Leo then pretends to be incapable of understanding why "The Internationalists of Battaglia Comunista" as they usually sign their leaflets still retain inthe backgorund the old party title even though they do not consioder themsleves to be the future international party of the proletariat. The reason is the one Devrim gave. It is the oldest continuously existing organisation of the Communist Left. We did not split from the Bordigists as Leo keep asserting but they split from the original Internationalist Communist Party founded by Damen in 1943 (with Stefanini and others) and to whcih Bordiga never adhered. In fact the first polemic Bordiga made against the party was to say that it was a mistake that it had been formed. Only after a couple of years of discussion did the Bordigists turn round and found a party of their own ("the party Bordiga did not want" as Damen wrote at the time). Since 1952 the Bordigists have split several times and there are at least four International Communist Parties. Each split would have loved to take on the title of teh Internationalist Communist Party to enhance its prestige but by not abandoning the title to them it has preserved its historic character. iT is not teh only organisation which preserves its historic name even though it no longer accurately represents the ideas of the organisation. The CWO was named when we identified much more with the KAPD and the German Left (Essen Tendency). I gave up 20 years ago trying to convince my comrades to change the name. We have been known (everything is relative!) as the CWO, they argue, so we will stick with it.

On the question of parliamentarism we are all agreed that the proletariat cannot come to power through parliament, indeed it can only transform itself in the course of a revolution (see the German Ideology) to become fit to found a new society. Everything else though is about a tactical evaluation of how best to raise the consciousness of the working class. In post-war Italy the monarchy was on the way out and the Republic replaced it. In the elections that took place in those years the bourgeoisie guaranteed the right of a platfrom in the piazze (public squares) to any party putting up candidates. And for this reason the party of abstentionism put up candidates, not to win votes but in particular to campaign against the Stalinists. In acertain sense it was successful as the party grew to several thousand (I don't the exact figure). But it seems to us that this was a unique occasion. We cannot envisage a repeat of it in the future. For example if the proletariat succeeds in overthrowing the parliamentary order in any one state there may be calls for a Constituent Assembly to draw up a new constitution based on workers' councils. But it is likely that these would be manouevres of the ruling class to hold on whilst they waited for the class movement to lose its steam. Our task in this case would be to expose the trick and to call for the instant assumption of power by the EC of the Congress of Class wide bodies. However this would be based on strategic adn tactical evaluation of the precise situation at the time. It is the same for the trades unions. We hold the same class analysis of the tus as the ICC but we think that we should keep in contact with workers wherever we find them (and by definition that is always in one capitalist category or another until the revolution). Obviously we don't particapte inthe permanenet structure of the union and our purpose for being theri is only political but again that is our tactical evaluation (I understand that we would not need to be in the unions to take part in mass meeting in Spain or France so we would
approach the question differently there.

I would like to thanks Alf for his comment (No 19) on our real position on the party and class in the revolution as he has just read our pamphlet on class consciousness. I should point out that this is now translated into (or is being translated into) Italian, Greek Farsi and all the languages of the ICT so it is no longer just a CWO pamphlet). Alf's comment seems much more in the spirit of recent exchanges between our two organisations. I won't go into the argument here (but I would state that our position is based on Damen's 1952 statement that "the working class does not delegate its power to anyone not even to its own party"). What we have done is built on it (largely on the basis of new evidence about the Russian Revolution).

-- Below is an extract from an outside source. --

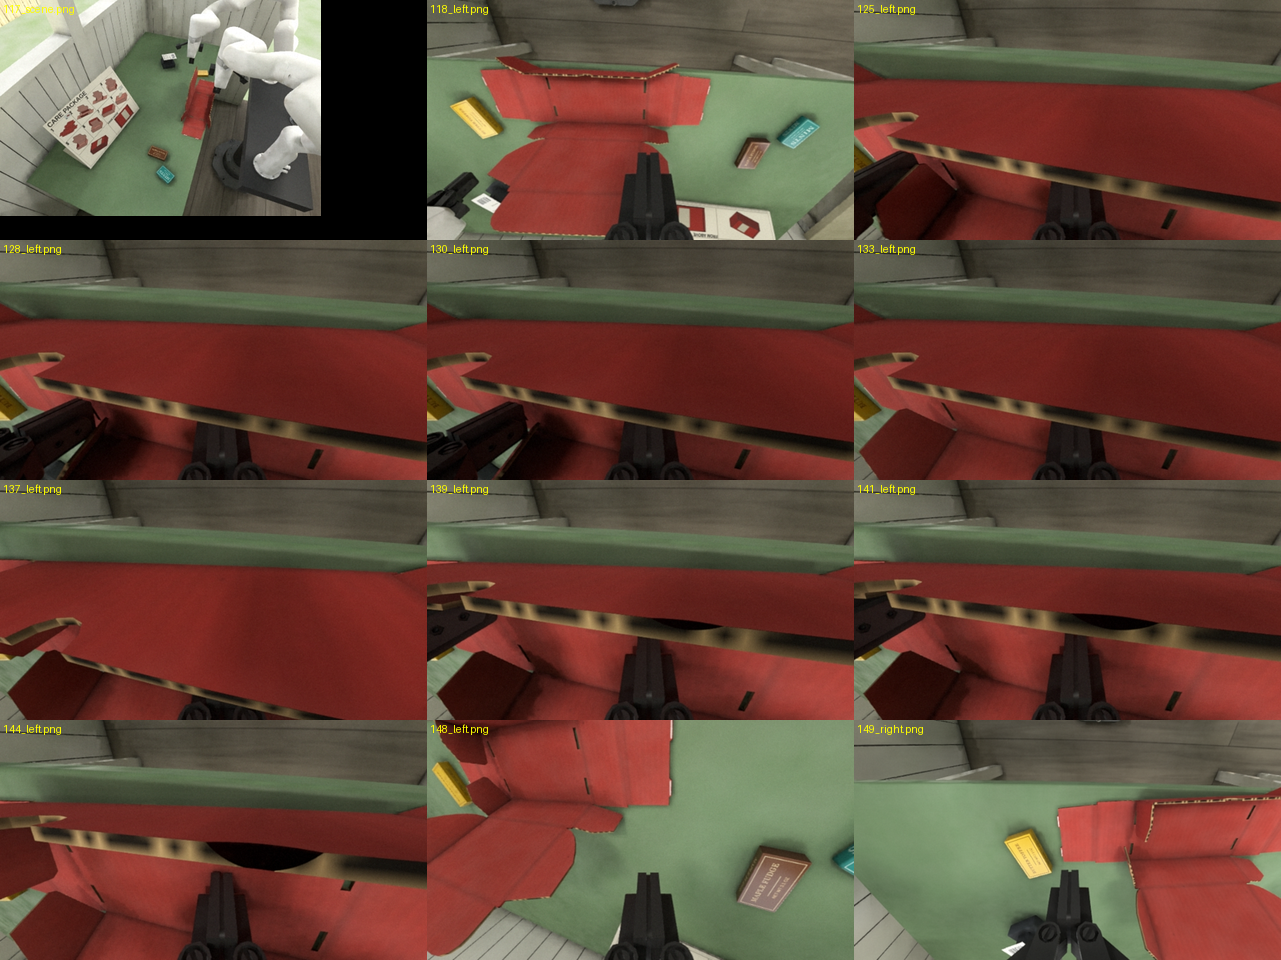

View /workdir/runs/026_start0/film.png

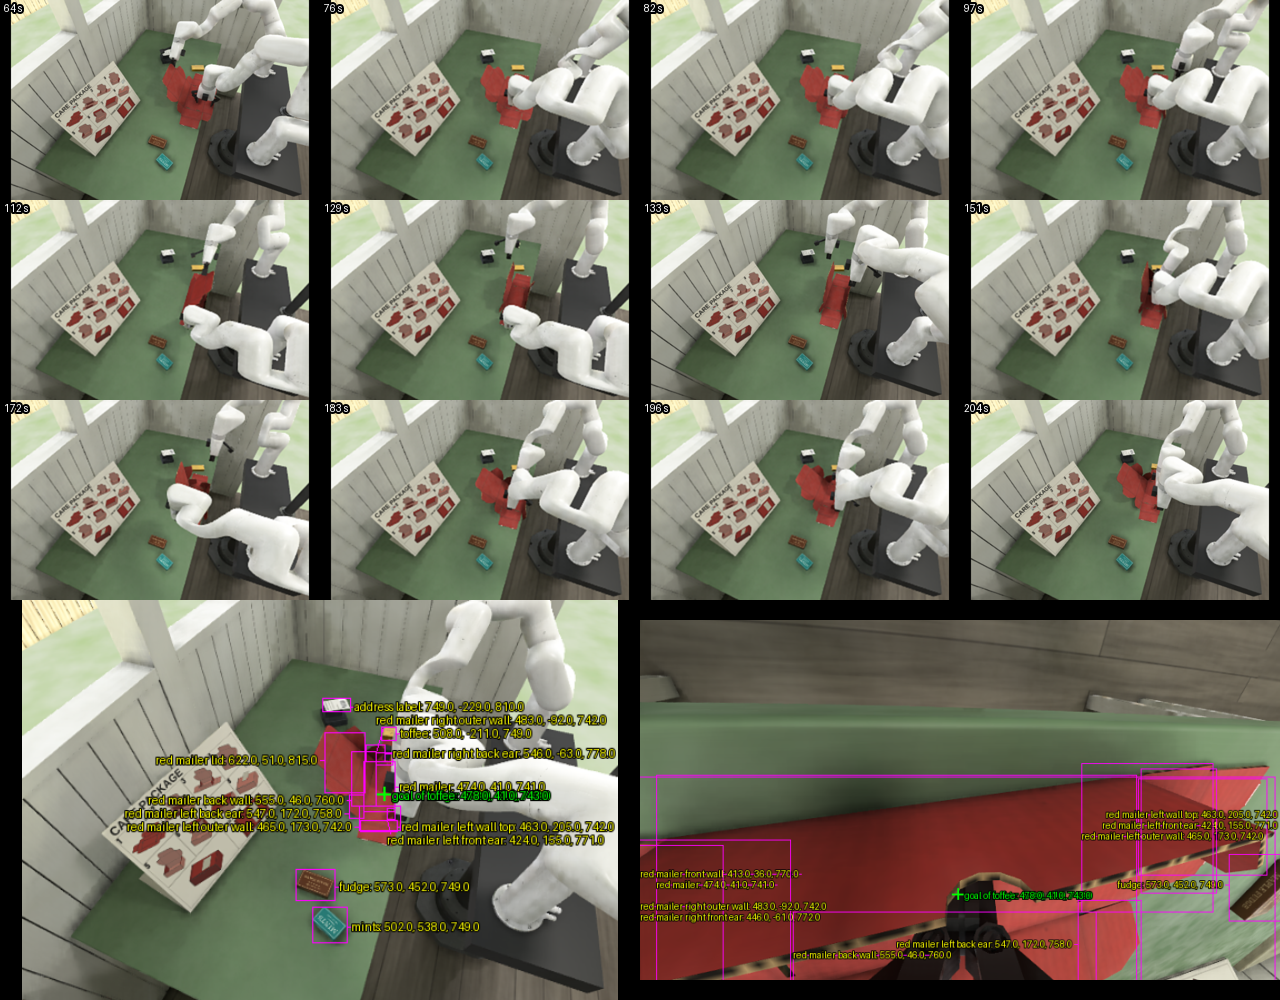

One final comment. I was surprised to hear that the ICC were encouraging the comrades M and K to build a real group in the territory where they find themselves. AS I understood it in the past the ICC declared any group of 3 a section and they just had to translate the ICC's politics into the local situation. If this is a new development it is most welcome as it is precisely the premise on which our ICT "project" is based.

Alf
18th April 2012, 17:33
I welcome Jock's clarifications. Regarding the name of the ICT's Italian affiliate, there are still important theoretical differences here going back to the conditions for the formation of the party and related issues, but they do need to be based on the best possible grasp of other comrades' positions. I don't agree that Leo entered into this discussion with a 'point-scoring' attitude, but we do need to be conscious that such attitudes continue to exist in both organisations, and try to go beyond them.

A small clarification of our own: I don't think that what we said to the Croatian comrades was particularly new. We have said the same thing to groups in Latin America, Australia, and so on. Certainly if a group is really in agreement with our positions, we are only too happy to integrate them, but this is not an overnight process. Prior to that it is necessary for groups to consolidate themselves through their own activities and discussions as well as discussion with the ICC and other proletarian groups. Joining the ICC might be the outcome of this process but we don't see it as the only possible one.

Devrim
18th April 2012, 20:22
Devrim is right Leo is trying score petty little points for the ICC against the ICT by his twisted presentation of our history and theory.

I don't think that this is what he is trying to do, which possibly makes it even worse in some ways.


and I'm getting rather tired of the assumption that I am trying to portray the PCInt in a negative fashion in order to score sectarian points. I'm trying to put forward their positions and differences as clearly as possible and as far as I am aware of, and that is it.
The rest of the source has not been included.